The majority of recent published opinions are bullish. Two visible updates within the last six months maintained Buy ratings, including J.P. Morgan and Northland Securities, indicating confidence in the company’s execution and aftermarket-led resilience. J.P. Morgan underscored a constructive stance tied to portfolio positioning and incremental growth from market expansion initiatives, while Northland Securities reiterated a positive view supported by stable end-market demand and operational consistency. The ratio of bullish to bearish commentary, based on collected reports, skews to bullish with no newly captured bearish initiations, suggesting that the market expects the company to meet or moderately exceed near-term expectations. The bullish camp highlights the combination of pricing discipline, balanced channel inventory, and a robust aftermarket mix as catalysts for sustaining margins around recent levels and delivering the forecast EPS of USD 0.56, up 8.17% year over year. Against that backdrop, previews generally point to manageable risks around OEM build schedules, with attention centered on whether management commentary will validate a steady demand cadence through the first half of the year.
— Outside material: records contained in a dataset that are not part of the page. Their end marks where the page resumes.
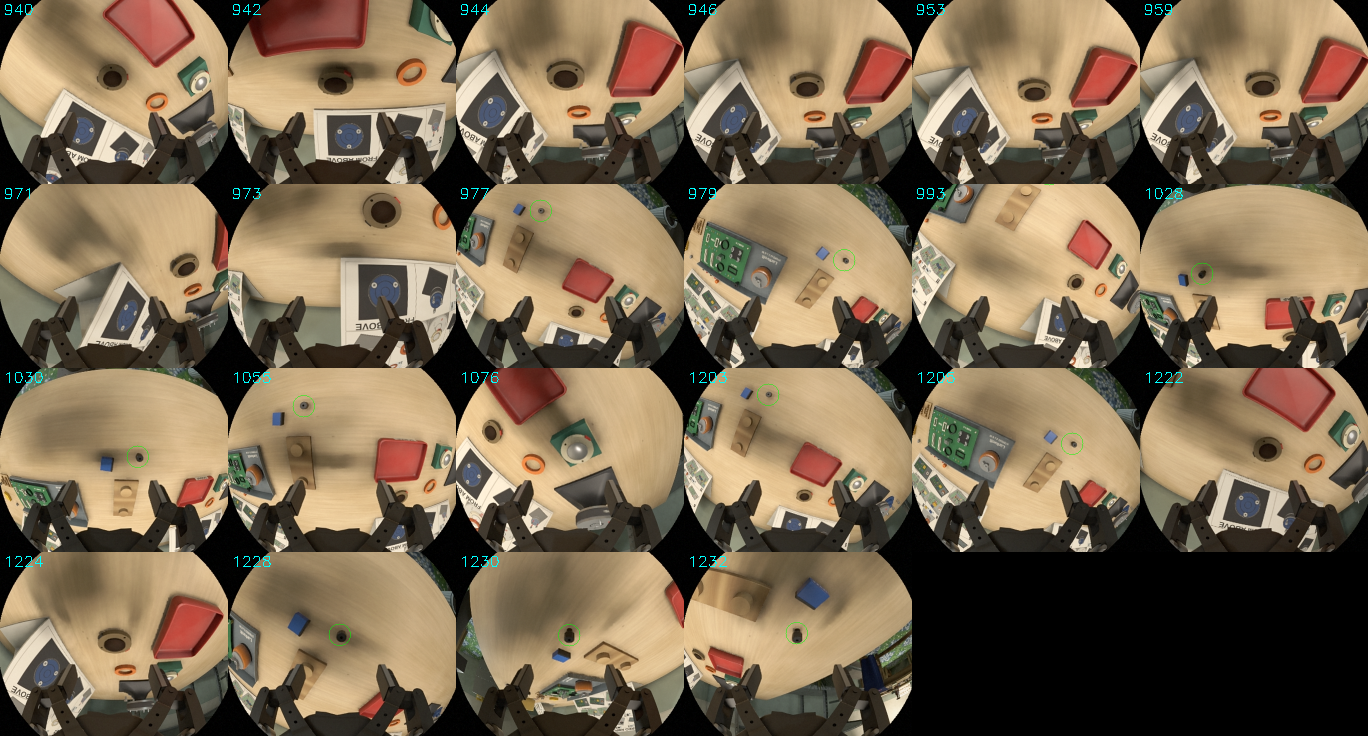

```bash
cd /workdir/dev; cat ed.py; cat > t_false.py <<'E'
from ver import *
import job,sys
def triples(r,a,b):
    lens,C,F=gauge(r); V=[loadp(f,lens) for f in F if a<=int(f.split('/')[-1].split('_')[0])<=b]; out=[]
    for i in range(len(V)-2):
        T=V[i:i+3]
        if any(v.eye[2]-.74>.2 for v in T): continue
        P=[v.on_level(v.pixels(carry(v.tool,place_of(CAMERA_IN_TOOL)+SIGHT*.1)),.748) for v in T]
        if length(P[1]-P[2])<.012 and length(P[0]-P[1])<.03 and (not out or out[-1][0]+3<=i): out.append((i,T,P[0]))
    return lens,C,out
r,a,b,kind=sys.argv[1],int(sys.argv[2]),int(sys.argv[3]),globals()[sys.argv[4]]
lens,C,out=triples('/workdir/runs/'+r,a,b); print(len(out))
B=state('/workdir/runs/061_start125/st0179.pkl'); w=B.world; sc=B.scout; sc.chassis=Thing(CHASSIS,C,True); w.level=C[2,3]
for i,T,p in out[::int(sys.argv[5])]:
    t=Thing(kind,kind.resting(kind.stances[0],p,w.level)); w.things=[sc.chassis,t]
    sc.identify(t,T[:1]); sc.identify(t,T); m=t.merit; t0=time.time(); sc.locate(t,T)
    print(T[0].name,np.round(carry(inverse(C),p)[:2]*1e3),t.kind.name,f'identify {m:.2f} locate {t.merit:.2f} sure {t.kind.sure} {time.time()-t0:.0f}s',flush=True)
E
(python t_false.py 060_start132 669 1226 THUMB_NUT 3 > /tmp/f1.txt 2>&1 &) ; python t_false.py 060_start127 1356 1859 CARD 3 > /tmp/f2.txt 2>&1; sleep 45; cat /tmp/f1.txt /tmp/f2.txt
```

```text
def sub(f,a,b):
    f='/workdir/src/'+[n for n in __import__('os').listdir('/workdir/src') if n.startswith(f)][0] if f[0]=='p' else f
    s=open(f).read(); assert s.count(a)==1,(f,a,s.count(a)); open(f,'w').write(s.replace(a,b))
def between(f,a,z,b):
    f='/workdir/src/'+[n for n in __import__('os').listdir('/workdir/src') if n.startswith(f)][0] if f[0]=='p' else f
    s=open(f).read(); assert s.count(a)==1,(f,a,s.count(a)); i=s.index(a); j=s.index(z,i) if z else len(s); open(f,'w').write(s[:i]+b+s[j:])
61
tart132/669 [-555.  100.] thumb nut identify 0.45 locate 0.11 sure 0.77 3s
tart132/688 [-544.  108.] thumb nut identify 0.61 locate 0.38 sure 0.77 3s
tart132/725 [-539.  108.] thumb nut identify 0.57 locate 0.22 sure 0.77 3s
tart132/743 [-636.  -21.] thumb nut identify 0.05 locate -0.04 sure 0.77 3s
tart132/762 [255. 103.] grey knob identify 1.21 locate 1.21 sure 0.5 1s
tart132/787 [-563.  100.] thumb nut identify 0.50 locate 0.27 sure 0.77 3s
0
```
Disclaimer: Investing carries risk. This is not financial advice. The above content should not be regarded as an offer, recommendation, or solicitation on acquiring or disposing of any financial products, any associated discussions, comments, or posts by author or other users should not be considered as such either. It is solely for general information purpose only, which does not consider your own investment objectives, financial situations or needs. TTM assumes no responsibility or warranty for the accuracy and completeness of the information, investors should do their own research and may seek professional advice before investing.